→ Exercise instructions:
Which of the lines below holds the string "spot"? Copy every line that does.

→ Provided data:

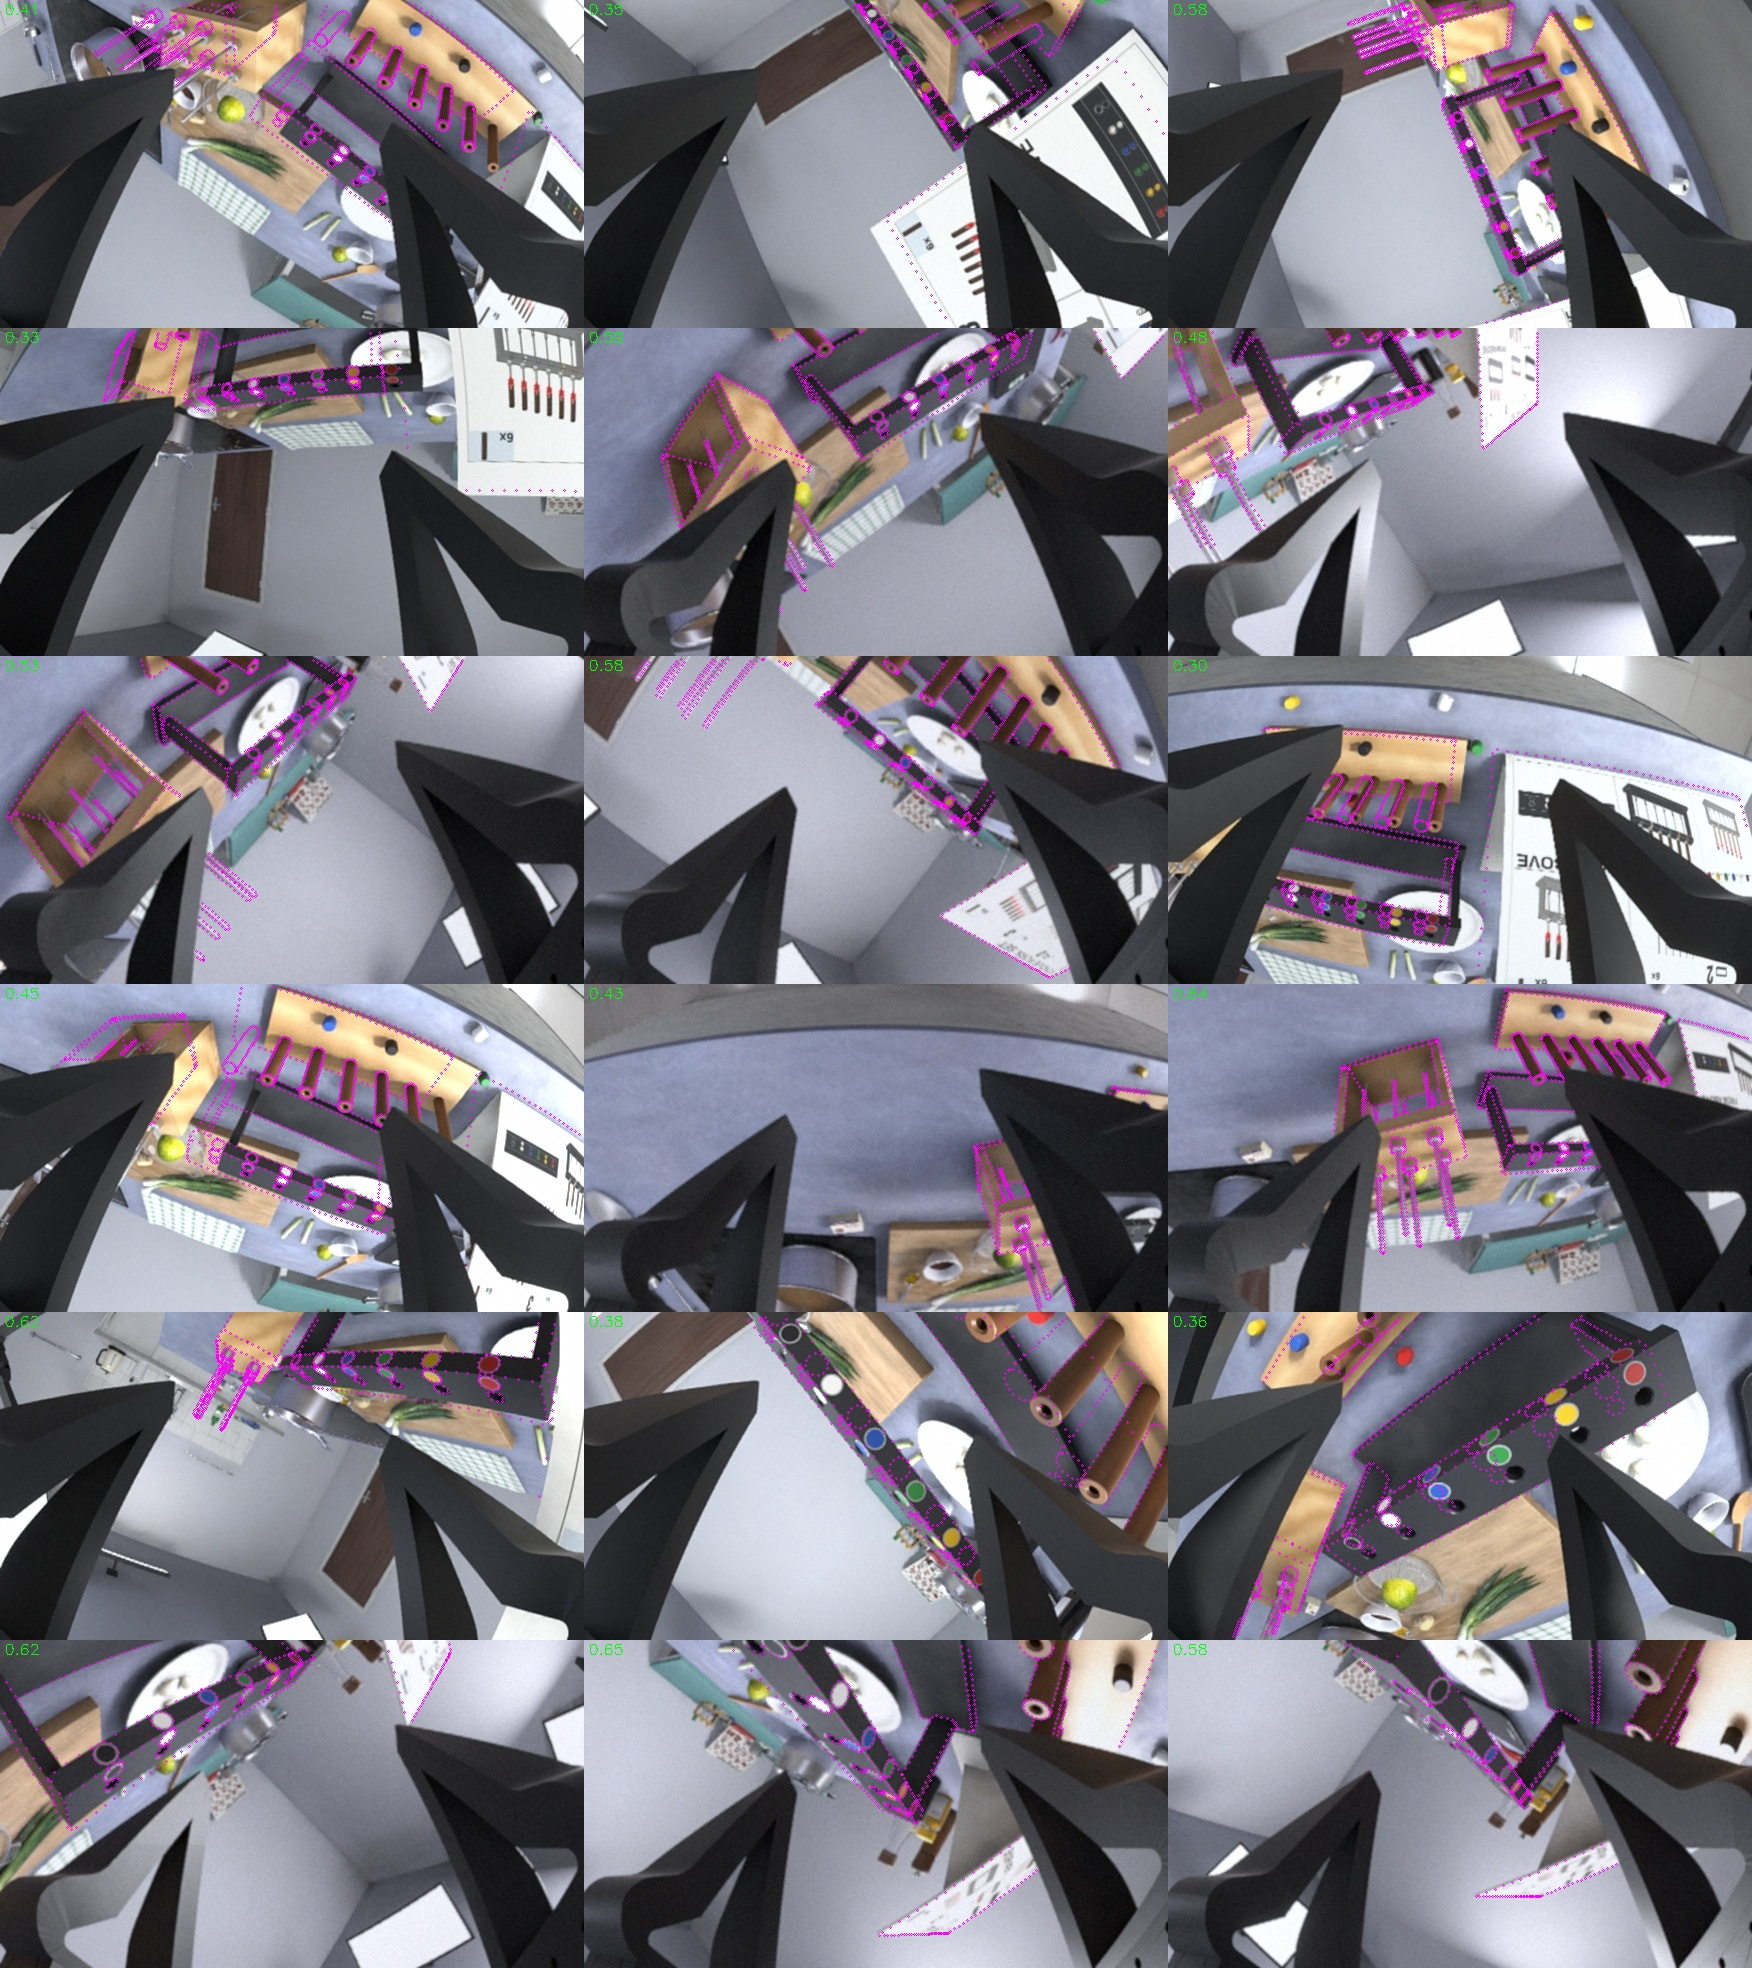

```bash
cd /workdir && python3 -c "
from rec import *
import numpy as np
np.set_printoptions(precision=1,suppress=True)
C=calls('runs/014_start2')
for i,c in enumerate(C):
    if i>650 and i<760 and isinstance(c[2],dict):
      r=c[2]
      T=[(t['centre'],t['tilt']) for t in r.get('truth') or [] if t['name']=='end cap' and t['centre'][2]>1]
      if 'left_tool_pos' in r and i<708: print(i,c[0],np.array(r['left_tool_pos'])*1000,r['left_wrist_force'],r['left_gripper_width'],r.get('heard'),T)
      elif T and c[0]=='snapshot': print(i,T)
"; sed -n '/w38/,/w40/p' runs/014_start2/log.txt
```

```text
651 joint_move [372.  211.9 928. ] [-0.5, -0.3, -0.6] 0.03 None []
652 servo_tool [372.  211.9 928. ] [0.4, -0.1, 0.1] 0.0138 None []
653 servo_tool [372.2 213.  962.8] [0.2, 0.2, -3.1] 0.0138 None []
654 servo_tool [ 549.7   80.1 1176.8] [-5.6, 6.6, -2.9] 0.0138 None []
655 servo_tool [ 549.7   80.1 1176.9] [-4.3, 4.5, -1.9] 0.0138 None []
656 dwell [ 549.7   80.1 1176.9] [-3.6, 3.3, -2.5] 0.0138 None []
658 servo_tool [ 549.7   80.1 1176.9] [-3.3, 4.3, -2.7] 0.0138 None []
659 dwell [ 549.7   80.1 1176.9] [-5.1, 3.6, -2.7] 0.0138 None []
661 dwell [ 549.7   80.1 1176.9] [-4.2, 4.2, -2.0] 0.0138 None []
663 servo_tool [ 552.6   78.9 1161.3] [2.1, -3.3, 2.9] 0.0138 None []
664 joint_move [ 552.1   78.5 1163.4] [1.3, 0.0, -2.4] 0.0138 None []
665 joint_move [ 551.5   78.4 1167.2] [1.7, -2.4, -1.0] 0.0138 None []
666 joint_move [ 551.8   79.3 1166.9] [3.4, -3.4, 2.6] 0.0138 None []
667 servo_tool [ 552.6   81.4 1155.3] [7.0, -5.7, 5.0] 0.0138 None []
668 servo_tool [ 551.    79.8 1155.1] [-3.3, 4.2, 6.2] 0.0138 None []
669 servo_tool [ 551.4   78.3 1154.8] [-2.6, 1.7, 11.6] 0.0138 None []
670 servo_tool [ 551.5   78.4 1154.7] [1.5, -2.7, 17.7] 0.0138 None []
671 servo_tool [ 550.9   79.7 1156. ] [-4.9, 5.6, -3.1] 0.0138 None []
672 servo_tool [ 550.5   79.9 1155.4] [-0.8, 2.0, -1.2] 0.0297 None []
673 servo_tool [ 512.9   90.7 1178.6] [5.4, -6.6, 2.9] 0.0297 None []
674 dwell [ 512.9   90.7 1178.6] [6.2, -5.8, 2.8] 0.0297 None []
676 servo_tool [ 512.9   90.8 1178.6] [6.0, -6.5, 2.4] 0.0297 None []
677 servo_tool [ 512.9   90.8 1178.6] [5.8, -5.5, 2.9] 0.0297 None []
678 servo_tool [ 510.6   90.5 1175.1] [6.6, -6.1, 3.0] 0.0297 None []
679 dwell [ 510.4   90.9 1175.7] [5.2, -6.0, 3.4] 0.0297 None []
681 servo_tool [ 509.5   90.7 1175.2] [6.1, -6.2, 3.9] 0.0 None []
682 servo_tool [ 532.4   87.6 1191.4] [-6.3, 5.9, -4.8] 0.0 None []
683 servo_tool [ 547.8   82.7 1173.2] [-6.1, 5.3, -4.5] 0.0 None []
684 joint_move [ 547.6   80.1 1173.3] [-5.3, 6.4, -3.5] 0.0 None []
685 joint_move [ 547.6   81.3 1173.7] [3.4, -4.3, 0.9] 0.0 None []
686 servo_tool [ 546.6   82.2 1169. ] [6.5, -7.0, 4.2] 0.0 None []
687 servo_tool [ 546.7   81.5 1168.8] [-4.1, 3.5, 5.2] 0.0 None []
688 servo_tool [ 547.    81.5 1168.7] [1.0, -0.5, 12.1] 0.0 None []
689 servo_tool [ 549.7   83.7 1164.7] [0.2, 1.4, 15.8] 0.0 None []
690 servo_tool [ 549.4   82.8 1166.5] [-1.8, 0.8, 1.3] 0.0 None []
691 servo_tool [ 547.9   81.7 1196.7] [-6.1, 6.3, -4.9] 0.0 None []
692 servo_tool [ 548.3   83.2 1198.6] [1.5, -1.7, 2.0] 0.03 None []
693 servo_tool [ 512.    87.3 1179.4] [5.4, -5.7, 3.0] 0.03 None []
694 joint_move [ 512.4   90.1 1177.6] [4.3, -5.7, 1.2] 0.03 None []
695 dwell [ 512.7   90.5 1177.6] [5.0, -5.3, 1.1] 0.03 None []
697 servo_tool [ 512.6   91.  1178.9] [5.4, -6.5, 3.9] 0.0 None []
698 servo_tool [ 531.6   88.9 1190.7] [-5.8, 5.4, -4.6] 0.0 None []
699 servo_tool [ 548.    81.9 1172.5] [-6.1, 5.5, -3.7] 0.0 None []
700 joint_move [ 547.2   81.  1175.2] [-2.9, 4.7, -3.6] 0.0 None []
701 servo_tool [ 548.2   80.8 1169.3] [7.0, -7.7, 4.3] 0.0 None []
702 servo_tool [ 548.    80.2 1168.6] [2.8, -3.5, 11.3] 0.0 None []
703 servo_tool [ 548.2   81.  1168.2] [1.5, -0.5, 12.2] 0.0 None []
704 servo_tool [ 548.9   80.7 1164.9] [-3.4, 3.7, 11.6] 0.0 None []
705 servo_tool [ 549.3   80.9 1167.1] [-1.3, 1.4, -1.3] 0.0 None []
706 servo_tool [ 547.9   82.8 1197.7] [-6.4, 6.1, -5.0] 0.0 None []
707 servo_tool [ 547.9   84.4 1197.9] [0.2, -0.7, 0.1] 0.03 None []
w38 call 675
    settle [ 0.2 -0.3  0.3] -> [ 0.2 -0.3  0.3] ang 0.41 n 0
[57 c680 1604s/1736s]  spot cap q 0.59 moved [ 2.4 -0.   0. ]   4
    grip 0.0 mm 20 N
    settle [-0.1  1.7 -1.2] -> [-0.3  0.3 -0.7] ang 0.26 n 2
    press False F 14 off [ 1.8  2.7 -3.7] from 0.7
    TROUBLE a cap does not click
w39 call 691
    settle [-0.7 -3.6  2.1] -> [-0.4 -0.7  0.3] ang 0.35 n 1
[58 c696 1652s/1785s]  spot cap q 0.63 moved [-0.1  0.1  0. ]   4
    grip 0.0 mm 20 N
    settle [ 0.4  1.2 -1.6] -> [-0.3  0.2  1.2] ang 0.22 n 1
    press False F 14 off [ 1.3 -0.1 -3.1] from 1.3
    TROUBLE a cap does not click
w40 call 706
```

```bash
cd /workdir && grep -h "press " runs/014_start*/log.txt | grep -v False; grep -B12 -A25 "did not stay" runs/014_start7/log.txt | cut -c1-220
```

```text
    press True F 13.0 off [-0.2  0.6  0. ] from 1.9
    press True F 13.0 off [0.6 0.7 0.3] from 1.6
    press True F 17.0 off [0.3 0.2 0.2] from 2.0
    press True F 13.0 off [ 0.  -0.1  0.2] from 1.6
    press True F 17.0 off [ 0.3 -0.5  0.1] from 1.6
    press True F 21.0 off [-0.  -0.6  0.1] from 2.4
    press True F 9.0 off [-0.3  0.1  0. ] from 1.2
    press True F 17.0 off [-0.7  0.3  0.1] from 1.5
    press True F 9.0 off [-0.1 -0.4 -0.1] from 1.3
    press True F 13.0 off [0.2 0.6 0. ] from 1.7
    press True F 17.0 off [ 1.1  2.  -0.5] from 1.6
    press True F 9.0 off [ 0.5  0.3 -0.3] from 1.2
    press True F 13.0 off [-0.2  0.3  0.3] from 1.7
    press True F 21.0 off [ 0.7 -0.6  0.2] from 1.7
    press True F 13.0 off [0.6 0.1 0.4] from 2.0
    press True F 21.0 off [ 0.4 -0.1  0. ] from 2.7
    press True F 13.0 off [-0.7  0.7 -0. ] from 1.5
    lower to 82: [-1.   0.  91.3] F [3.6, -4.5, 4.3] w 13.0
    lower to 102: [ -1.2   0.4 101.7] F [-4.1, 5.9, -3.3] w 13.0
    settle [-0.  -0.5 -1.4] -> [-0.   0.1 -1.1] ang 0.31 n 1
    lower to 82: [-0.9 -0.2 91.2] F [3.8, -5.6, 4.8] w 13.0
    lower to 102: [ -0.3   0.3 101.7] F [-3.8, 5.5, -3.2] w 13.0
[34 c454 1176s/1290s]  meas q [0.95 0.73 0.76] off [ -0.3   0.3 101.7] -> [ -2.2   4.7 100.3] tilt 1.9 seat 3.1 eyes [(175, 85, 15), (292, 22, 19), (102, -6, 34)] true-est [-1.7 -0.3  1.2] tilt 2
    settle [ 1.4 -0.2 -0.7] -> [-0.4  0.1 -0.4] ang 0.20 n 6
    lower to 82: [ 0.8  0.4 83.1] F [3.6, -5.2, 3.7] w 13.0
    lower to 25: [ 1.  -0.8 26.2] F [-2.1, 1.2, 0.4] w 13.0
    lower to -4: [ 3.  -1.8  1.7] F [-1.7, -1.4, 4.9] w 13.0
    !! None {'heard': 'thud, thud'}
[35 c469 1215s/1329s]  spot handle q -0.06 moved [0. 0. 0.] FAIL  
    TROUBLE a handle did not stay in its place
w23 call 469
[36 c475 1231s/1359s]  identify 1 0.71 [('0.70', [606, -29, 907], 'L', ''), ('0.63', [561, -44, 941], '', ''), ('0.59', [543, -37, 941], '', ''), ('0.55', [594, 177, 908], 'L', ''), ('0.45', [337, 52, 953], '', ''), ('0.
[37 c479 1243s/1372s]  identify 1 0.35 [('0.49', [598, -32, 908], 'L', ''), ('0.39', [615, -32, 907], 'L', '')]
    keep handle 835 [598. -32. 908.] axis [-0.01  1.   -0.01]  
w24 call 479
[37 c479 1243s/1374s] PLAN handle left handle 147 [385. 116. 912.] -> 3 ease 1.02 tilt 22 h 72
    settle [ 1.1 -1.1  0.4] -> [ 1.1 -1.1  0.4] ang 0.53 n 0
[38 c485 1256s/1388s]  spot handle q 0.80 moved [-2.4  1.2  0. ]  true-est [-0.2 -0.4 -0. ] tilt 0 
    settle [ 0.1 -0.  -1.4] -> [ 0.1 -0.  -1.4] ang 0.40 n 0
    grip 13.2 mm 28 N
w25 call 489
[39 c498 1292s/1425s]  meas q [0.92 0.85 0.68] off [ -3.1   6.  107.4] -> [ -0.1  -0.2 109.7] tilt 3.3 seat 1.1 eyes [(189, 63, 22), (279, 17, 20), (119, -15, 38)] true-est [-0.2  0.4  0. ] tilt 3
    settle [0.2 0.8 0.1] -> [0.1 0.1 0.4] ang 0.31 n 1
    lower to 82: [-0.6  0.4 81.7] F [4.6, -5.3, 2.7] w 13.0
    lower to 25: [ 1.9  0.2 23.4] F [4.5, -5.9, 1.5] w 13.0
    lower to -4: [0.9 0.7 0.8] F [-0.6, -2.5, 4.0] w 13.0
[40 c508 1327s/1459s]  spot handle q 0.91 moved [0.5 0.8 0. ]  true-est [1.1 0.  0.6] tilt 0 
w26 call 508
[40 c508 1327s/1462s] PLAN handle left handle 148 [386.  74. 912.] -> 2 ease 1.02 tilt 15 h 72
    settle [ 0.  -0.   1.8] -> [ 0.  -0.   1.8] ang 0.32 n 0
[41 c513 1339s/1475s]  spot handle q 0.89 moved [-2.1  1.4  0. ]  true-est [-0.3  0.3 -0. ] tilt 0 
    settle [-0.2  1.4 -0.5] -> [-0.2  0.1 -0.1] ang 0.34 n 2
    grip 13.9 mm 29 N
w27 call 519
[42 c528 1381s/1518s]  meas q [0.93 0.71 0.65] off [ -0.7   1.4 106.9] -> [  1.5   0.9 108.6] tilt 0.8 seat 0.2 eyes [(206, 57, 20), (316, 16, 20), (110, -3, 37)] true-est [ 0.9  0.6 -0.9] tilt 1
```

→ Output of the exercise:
[57 c680 1604s/1736s]  spot cap q 0.59 moved [ 2.4 -0.   0. ]   4
[58 c696 1652s/1785s]  spot cap q 0.63 moved [-0.1  0.1  0. ]   4
[35 c469 1215s/1329s]  spot handle q -0.06 moved [0. 0. 0.] FAIL  
[38 c485 1256s/1388s]  spot handle q 0.80 moved [-2.4  1.2  0. ]  true-est [-0.2 -0.4 -0. ] tilt 0 
[40 c508 1327s/1459s]  spot handle q 0.91 moved [0.5 0.8 0. ]  true-est [1.1 0.  0.6] tilt 0 
[41 c513 1339s/1475s]  spot handle q 0.89 moved [-2.1  1.4  0. ]  true-est [-0.3  0.3 -0. ] tilt 0 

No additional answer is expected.